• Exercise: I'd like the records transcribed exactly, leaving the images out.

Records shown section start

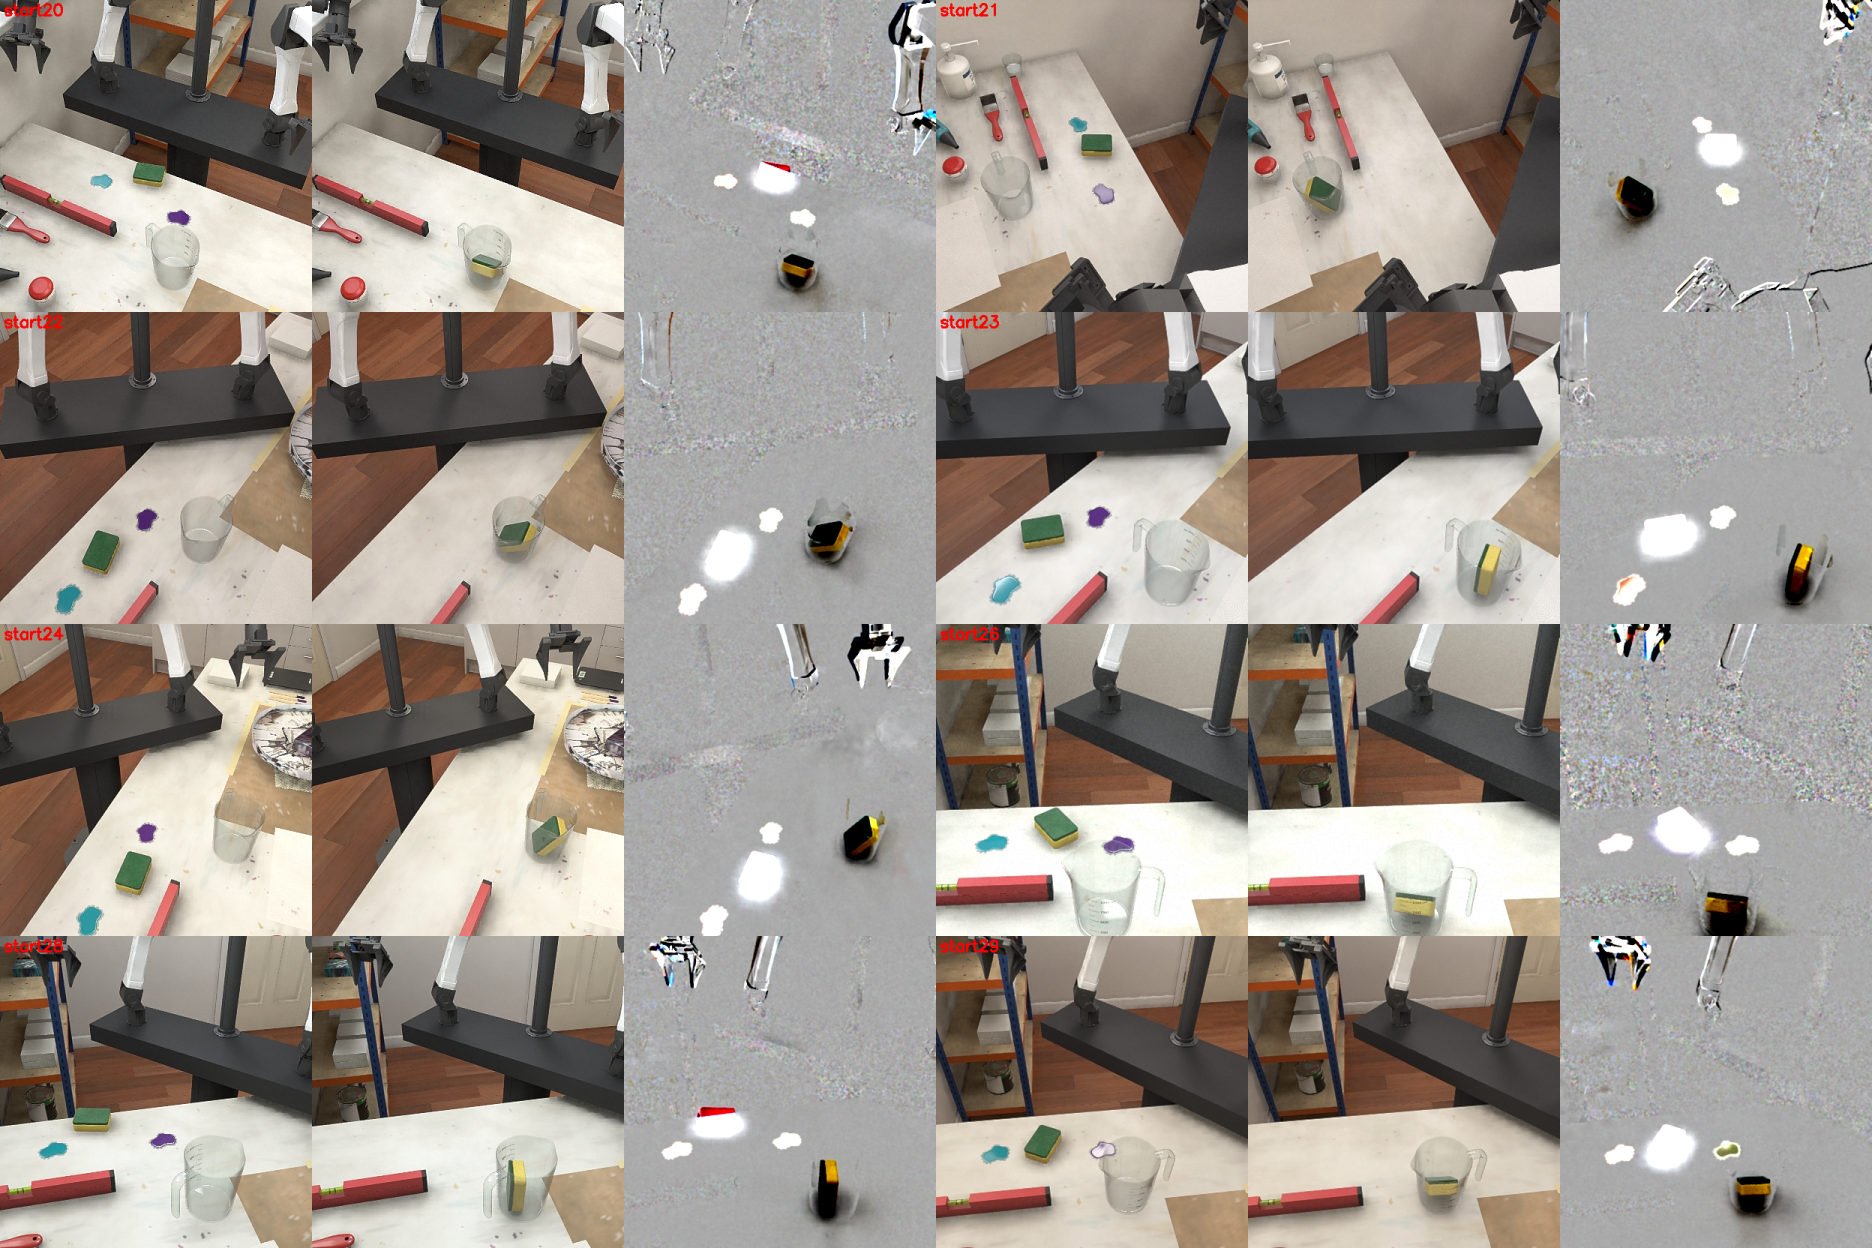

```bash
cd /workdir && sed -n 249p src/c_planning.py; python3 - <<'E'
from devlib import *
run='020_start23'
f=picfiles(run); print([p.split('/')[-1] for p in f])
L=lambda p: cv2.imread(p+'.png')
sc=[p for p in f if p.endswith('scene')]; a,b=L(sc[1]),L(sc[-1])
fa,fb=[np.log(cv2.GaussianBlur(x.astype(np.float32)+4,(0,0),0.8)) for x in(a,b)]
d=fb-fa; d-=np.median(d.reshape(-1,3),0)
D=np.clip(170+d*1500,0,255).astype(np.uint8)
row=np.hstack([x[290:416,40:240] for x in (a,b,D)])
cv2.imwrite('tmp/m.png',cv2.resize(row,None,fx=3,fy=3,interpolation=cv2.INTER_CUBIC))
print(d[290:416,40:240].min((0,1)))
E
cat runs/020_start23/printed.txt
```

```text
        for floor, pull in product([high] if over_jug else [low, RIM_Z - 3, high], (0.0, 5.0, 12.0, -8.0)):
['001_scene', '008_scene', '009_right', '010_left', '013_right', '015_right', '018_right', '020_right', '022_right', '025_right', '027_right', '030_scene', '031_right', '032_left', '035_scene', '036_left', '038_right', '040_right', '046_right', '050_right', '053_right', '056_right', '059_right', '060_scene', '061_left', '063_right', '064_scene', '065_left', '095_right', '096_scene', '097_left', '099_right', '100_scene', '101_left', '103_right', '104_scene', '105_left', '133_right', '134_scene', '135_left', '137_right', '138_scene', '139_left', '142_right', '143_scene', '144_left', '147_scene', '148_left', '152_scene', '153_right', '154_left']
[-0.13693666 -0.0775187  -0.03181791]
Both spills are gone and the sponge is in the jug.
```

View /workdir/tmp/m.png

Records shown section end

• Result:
```bash
cd /workdir && sed -n 249p src/c_planning.py; python3 - <<'E'
from devlib import *
run='020_start23'
f=picfiles(run); print([p.split('/')[-1] for p in f])
L=lambda p: cv2.imread(p+'.png')
sc=[p for p in f if p.endswith('scene')]; a,b=L(sc[1]),L(sc[-1])
fa,fb=[np.log(cv2.GaussianBlur(x.astype(np.float32)+4,(0,0),0.8)) for x in(a,b)]
d=fb-fa; d-=np.median(d.reshape(-1,3),0)
D=np.clip(170+d*1500,0,255).astype(np.uint8)
row=np.hstack([x[290:416,40:240] for x in (a,b,D)])
cv2.imwrite('tmp/m.png',cv2.resize(row,None,fx=3,fy=3,interpolation=cv2.INTER_CUBIC))
print(d[290:416,40:240].min((0,1)))
E
cat runs/020_start23/printed.txt
```

```text
        for floor, pull in product([high] if over_jug else [low, RIM_Z - 3, high], (0.0, 5.0, 12.0, -8.0)):
['001_scene', '008_scene', '009_right', '010_left', '013_right', '015_right', '018_right', '020_right', '022_right', '025_right', '027_right', '030_scene', '031_right', '032_left', '035_scene', '036_left', '038_right', '040_right', '046_right', '050_right', '053_right', '056_right', '059_right', '060_scene', '061_left', '063_right', '064_scene', '065_left', '095_right', '096_scene', '097_left', '099_right', '100_scene', '101_left', '103_right', '104_scene', '105_left', '133_right', '134_scene', '135_left', '137_right', '138_scene', '139_left', '142_right', '143_scene', '144_left', '147_scene', '148_left', '152_scene', '153_right', '154_left']
[-0.13693666 -0.0775187  -0.03181791]
Both spills are gone and the sponge is in the jug.
```

View /workdir/tmp/m.png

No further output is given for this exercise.